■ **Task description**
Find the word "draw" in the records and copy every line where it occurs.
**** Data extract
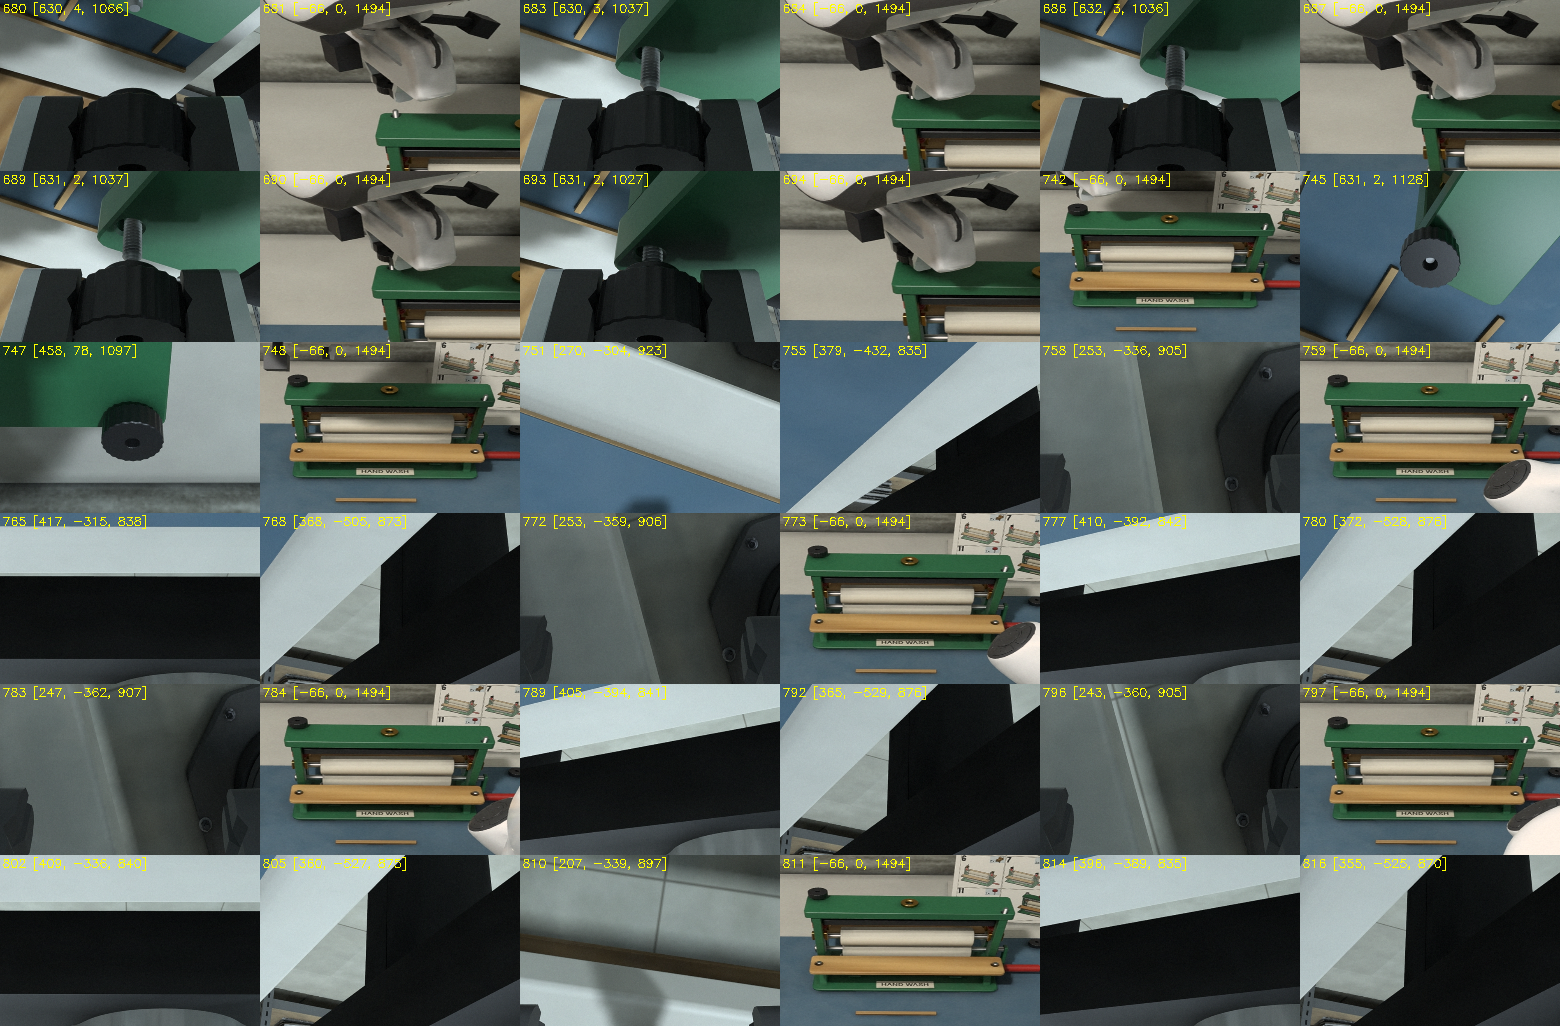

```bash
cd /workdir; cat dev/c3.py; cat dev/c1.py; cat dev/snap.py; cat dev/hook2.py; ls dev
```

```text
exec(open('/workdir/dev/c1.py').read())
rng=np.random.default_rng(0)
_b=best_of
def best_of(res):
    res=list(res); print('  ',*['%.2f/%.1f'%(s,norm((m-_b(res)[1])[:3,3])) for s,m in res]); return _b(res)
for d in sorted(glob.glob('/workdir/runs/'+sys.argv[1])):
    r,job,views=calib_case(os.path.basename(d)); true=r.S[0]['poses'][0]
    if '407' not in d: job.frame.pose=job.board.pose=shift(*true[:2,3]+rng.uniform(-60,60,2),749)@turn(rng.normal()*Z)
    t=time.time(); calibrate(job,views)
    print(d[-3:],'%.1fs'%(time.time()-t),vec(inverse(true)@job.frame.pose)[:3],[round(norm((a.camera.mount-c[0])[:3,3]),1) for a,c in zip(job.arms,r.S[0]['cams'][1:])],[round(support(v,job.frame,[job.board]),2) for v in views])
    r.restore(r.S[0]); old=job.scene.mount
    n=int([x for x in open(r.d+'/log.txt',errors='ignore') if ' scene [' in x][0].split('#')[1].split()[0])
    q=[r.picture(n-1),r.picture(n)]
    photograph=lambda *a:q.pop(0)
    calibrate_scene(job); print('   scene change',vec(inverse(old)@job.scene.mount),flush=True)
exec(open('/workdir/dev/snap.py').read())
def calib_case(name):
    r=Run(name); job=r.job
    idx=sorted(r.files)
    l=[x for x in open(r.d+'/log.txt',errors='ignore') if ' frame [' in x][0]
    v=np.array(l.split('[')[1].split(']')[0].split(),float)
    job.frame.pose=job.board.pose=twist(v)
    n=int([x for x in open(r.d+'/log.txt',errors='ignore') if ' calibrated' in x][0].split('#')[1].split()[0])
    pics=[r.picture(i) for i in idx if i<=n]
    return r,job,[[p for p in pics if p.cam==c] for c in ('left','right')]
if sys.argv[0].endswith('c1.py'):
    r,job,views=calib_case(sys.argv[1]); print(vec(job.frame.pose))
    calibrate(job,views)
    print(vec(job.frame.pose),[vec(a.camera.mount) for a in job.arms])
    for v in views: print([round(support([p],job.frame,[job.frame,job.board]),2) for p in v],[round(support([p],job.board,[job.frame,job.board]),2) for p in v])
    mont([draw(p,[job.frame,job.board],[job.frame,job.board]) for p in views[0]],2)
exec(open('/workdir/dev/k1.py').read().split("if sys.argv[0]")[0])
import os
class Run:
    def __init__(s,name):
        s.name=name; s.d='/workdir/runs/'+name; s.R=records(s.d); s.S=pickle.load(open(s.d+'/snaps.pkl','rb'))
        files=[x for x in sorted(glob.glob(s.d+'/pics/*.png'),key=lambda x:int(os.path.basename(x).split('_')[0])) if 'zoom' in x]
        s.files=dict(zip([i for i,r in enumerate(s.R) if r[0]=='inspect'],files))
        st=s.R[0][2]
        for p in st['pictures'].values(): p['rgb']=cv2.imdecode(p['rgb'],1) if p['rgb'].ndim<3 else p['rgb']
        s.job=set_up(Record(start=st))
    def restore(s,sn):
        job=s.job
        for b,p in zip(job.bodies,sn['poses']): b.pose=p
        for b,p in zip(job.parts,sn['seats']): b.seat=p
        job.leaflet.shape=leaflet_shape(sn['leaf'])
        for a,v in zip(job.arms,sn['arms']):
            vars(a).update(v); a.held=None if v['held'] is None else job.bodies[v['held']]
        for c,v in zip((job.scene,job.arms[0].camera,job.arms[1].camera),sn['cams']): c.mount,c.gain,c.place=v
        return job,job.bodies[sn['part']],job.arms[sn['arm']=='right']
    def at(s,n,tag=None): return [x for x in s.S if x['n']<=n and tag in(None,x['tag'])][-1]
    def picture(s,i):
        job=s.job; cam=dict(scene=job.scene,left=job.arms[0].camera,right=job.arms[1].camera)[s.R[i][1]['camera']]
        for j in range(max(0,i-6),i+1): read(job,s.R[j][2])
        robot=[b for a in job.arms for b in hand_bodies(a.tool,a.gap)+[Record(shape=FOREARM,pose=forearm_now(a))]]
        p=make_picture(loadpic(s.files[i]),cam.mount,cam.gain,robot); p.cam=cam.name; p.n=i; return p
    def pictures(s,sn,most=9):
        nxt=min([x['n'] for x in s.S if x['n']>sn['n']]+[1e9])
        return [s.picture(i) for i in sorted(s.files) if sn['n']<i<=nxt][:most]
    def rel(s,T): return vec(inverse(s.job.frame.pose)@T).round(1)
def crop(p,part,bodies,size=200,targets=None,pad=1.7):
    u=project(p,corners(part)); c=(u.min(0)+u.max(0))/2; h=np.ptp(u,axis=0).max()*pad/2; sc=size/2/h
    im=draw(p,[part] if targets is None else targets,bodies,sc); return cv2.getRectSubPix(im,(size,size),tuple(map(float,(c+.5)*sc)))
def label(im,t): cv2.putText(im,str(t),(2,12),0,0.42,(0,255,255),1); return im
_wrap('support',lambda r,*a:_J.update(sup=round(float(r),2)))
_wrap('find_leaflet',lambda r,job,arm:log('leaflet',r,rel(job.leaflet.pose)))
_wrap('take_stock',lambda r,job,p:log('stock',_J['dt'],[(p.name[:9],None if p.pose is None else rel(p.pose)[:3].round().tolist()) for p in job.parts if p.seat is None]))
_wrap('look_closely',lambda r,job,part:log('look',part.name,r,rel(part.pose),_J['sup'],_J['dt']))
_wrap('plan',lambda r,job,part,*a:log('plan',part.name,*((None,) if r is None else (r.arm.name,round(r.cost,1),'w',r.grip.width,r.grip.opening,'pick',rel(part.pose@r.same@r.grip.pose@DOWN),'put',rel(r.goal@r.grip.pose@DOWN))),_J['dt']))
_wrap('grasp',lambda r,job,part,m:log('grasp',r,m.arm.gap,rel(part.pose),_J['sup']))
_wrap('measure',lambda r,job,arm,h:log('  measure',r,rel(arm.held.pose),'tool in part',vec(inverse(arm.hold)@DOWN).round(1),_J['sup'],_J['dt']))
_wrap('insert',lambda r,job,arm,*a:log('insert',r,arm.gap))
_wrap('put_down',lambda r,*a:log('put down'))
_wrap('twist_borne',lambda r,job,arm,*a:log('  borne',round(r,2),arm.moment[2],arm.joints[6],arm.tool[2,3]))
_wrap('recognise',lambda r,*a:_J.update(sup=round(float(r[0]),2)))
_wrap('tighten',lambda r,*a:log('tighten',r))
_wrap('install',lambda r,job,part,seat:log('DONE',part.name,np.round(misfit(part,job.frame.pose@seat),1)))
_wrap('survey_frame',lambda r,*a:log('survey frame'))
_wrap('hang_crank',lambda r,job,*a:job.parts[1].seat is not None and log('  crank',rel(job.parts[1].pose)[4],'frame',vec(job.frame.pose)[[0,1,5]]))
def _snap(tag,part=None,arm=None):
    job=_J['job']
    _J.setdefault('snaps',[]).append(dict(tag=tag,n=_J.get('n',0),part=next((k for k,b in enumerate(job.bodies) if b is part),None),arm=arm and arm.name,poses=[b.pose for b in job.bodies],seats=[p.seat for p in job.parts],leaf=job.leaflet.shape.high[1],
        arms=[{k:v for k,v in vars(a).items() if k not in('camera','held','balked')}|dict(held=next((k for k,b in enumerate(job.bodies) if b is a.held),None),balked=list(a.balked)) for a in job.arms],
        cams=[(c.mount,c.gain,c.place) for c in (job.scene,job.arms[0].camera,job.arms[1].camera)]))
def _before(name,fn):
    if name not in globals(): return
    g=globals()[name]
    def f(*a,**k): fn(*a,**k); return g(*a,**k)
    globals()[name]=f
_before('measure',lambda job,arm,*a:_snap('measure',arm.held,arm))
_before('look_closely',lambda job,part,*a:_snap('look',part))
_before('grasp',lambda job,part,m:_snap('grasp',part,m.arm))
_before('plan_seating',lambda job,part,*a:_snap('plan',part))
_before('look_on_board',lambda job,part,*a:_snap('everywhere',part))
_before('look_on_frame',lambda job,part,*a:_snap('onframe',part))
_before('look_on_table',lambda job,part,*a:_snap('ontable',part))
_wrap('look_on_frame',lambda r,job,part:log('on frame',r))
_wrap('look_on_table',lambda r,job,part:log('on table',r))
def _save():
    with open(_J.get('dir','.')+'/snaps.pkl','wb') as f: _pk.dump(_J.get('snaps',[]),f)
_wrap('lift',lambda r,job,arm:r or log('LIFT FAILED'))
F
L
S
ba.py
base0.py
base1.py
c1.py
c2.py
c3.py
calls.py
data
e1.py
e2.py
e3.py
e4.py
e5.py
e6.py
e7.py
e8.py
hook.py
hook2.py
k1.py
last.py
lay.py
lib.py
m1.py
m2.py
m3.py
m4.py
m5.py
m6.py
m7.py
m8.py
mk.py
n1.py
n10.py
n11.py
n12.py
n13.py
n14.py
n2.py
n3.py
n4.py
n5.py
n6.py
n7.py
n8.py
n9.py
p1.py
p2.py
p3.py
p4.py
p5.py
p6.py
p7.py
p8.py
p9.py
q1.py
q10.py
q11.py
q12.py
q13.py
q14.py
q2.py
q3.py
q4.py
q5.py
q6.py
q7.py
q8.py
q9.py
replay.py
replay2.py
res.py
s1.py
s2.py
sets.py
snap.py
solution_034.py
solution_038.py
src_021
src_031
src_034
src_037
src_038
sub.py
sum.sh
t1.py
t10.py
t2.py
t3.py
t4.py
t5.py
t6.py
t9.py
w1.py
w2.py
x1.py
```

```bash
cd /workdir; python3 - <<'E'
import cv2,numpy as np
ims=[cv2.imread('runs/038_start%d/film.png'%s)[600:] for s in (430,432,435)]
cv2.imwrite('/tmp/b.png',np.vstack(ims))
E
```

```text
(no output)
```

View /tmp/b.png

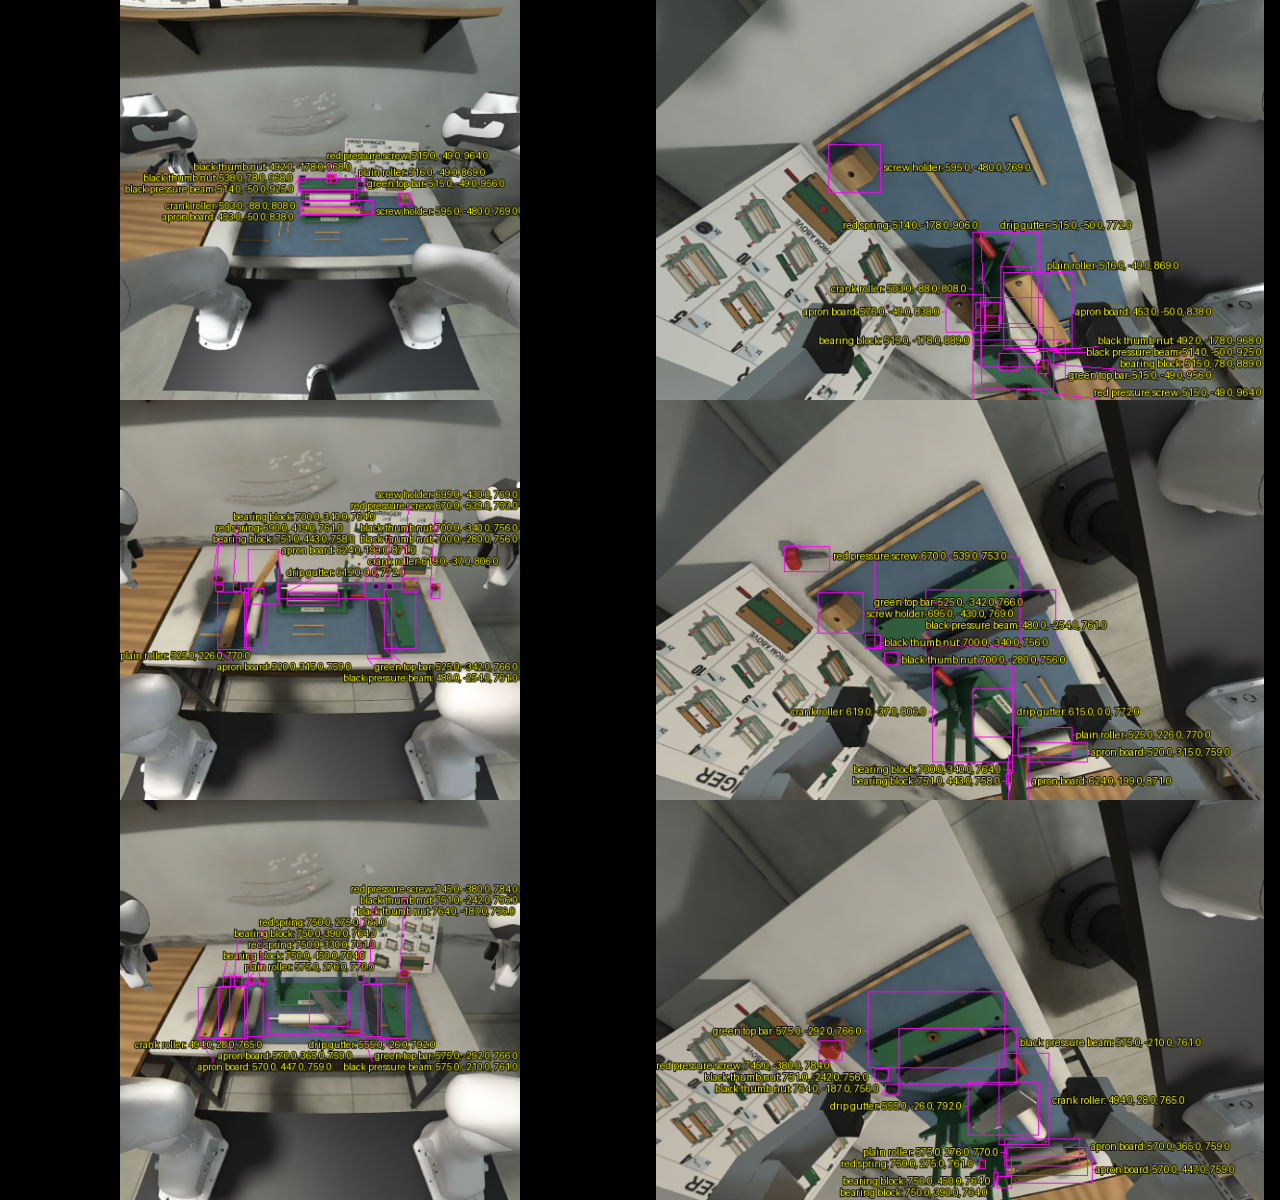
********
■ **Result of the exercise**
    mont([draw(p,[job.frame,job.board],[job.frame,job.board]) for p in views[0]],2)
    im=draw(p,[part] if targets is None else targets,bodies,sc); return cv2.getRectSubPix(im,(size,size),tuple(map(float,(c+.5)*sc)))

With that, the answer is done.